The company is trying to update its business, setting up video-rental kiosks like those run by Coinstar and offering a DVD-mailing service. It added 2,000 kiosks in 2009 and expects to have more than 10,000 by the middle of this year — but NCR Corp., which operates the kiosks, is "under no obligation" to install or run them, Blockbuster said bad credit personal loan lenders.

Blockbuster is also pursuing several measures to help shore up cash. It wants to sell some of its international business, and it is pursuing a debt-for-equity swap to help alleviate its debt burden. It wants to swap all or part of its senior subordinated notes for common stock. It said it owed $975 million under senior secured notes and senior subordinated notes as of Jan. 3. Even if the swap goes through, it could significantly dilute current shareholders.

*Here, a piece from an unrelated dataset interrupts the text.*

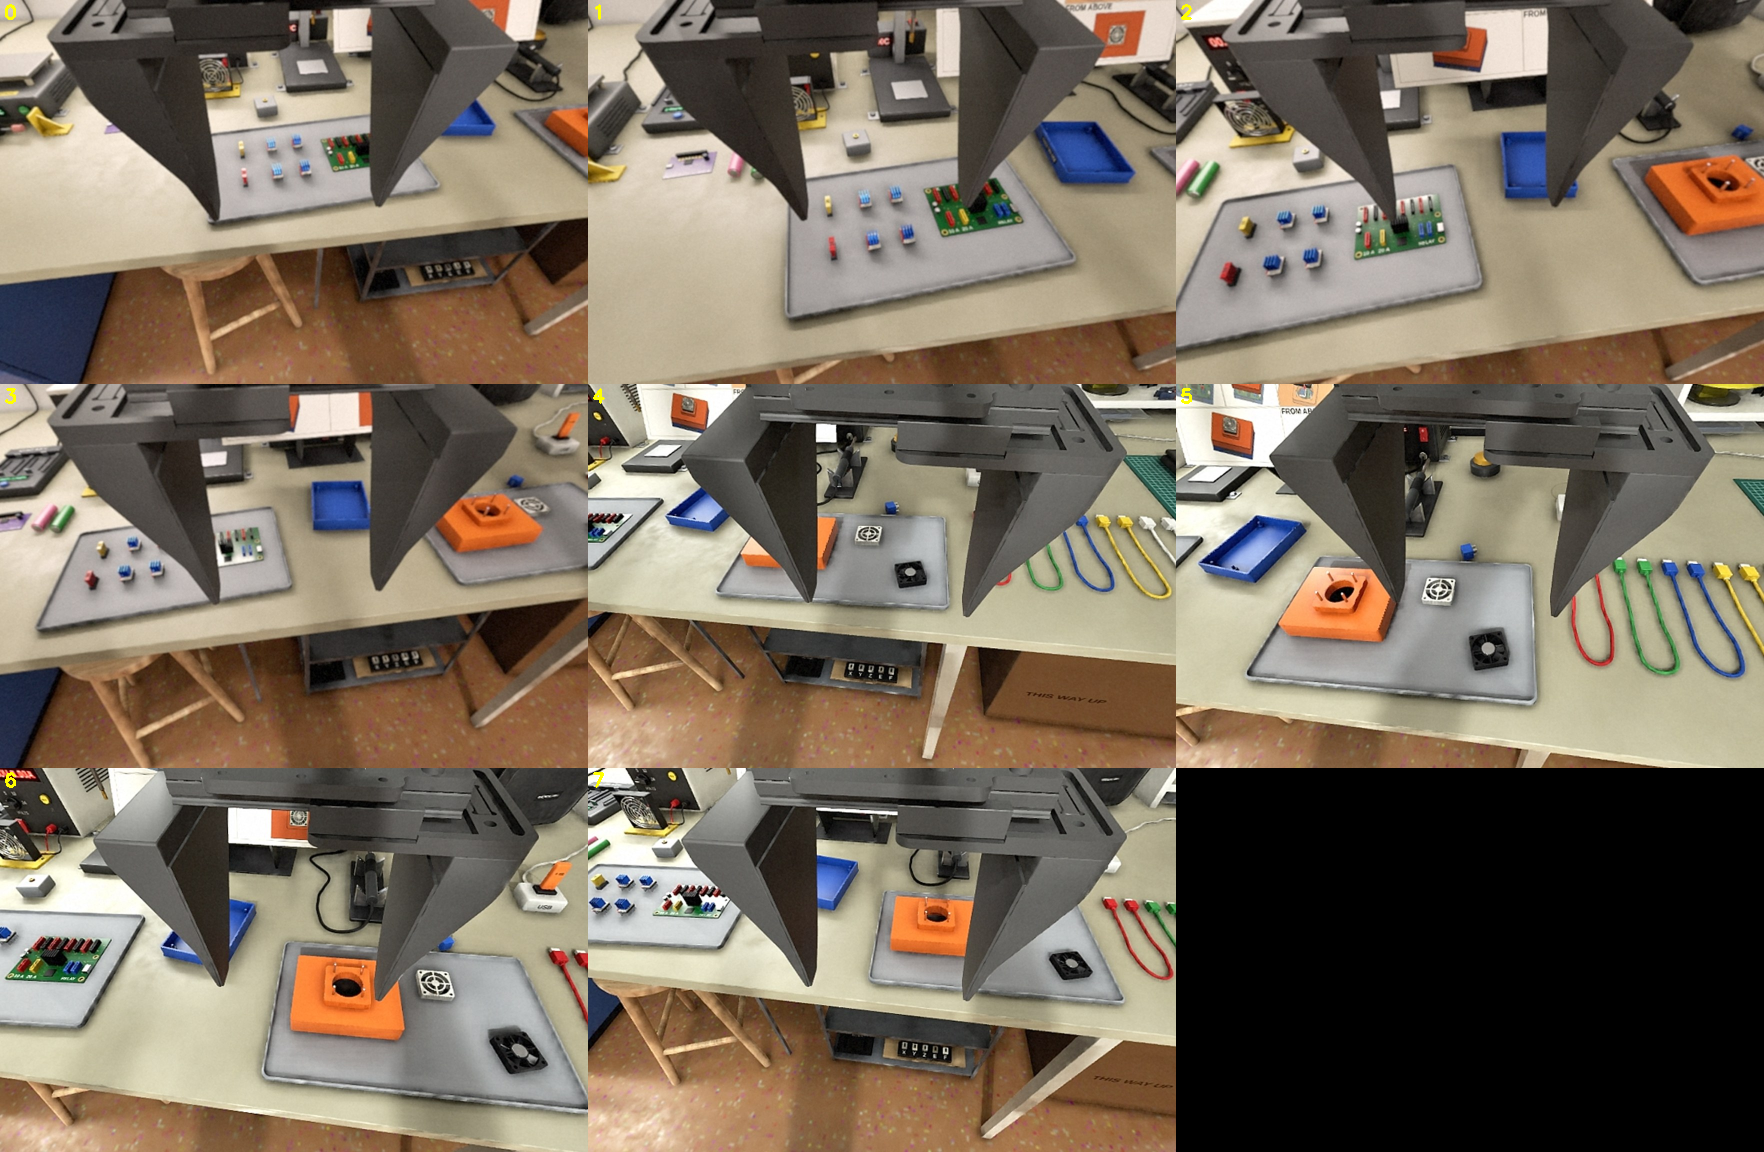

Meanwhile, the company predicts further declines in its sales. The chain said it expects a key sales measure to drop in the mid-single digits to high single digits in 2010 — and a "further deterioration" could leave it unable to service its debt, leading to default.

The company’s key sales measure sank 16 percent in the fourth quarter — a dismal holiday season performance despite higher advertising. It lost $435 million compared to a loss of $360 million in the last three months of 2008.